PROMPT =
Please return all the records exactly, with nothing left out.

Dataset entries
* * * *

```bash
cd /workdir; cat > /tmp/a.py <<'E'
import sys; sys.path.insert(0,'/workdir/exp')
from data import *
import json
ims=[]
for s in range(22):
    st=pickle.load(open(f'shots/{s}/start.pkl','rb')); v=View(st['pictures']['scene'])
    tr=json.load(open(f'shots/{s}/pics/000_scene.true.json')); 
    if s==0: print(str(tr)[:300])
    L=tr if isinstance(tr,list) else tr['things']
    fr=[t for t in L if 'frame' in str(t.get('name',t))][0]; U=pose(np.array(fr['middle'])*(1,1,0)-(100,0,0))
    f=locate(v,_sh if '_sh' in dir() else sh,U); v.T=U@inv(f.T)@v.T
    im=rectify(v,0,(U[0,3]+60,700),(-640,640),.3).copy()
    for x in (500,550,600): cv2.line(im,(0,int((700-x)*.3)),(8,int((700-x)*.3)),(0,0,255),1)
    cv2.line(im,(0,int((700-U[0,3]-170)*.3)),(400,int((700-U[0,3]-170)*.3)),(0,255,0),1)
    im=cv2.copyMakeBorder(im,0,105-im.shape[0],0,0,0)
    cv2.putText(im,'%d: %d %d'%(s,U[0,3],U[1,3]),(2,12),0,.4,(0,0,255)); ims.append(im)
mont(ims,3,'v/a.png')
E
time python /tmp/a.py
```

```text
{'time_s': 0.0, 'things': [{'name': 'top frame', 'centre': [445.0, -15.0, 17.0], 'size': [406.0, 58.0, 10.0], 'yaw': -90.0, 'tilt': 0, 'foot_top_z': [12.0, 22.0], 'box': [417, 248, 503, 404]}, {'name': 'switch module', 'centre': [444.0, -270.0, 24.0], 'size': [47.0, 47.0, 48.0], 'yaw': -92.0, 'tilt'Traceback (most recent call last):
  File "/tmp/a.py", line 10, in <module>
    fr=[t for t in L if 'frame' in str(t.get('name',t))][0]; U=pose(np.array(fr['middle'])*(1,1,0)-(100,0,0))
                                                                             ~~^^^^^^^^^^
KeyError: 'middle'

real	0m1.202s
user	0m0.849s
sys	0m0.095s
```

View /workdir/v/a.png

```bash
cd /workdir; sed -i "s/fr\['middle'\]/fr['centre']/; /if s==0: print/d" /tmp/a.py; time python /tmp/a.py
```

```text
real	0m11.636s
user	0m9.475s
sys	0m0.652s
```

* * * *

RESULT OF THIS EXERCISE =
```bash
cd /workdir; cat > /tmp/a.py <<'E'
import sys; sys.path.insert(0,'/workdir/exp')
from data import *
import json
ims=[]
for s in range(22):
    st=pickle.load(open(f'shots/{s}/start.pkl','rb')); v=View(st['pictures']['scene'])
    tr=json.load(open(f'shots/{s}/pics/000_scene.true.json')); 
    if s==0: print(str(tr)[:300])
    L=tr if isinstance(tr,list) else tr['things']
    fr=[t for t in L if 'frame' in str(t.get('name',t))][0]; U=pose(np.array(fr['middle'])*(1,1,0)-(100,0,0))
    f=locate(v,_sh if '_sh' in dir() else sh,U); v.T=U@inv(f.T)@v.T
    im=rectify(v,0,(U[0,3]+60,700),(-640,640),.3).copy()
    for x in (500,550,600): cv2.line(im,(0,int((700-x)*.3)),(8,int((700-x)*.3)),(0,0,255),1)
    cv2.line(im,(0,int((700-U[0,3]-170)*.3)),(400,int((700-U[0,3]-170)*.3)),(0,255,0),1)
    im=cv2.copyMakeBorder(im,0,105-im.shape[0],0,0,0)
    cv2.putText(im,'%d: %d %d'%(s,U[0,3],U[1,3]),(2,12),0,.4,(0,0,255)); ims.append(im)
mont(ims,3,'v/a.png')
E
time python /tmp/a.py
```

```text
{'time_s': 0.0, 'things': [{'name': 'top frame', 'centre': [445.0, -15.0, 17.0], 'size': [406.0, 58.0, 10.0], 'yaw': -90.0, 'tilt': 0, 'foot_top_z': [12.0, 22.0], 'box': [417, 248, 503, 404]}, {'name': 'switch module', 'centre': [444.0, -270.0, 24.0], 'size': [47.0, 47.0, 48.0], 'yaw': -92.0, 'tilt'Traceback (most recent call last):
  File "/tmp/a.py", line 10, in <module>
    fr=[t for t in L if 'frame' in str(t.get('name',t))][0]; U=pose(np.array(fr['middle'])*(1,1,0)-(100,0,0))
                                                                             ~~^^^^^^^^^^
KeyError: 'middle'

real	0m1.202s
user	0m0.849s
sys	0m0.095s
```

View /workdir/v/a.png

```bash
cd /workdir; sed -i "s/fr\['middle'\]/fr['centre']/; /if s==0: print/d" /tmp/a.py; time python /tmp/a.py
```

```text
real	0m11.636s
user	0m9.475s
sys	0m0.652s
```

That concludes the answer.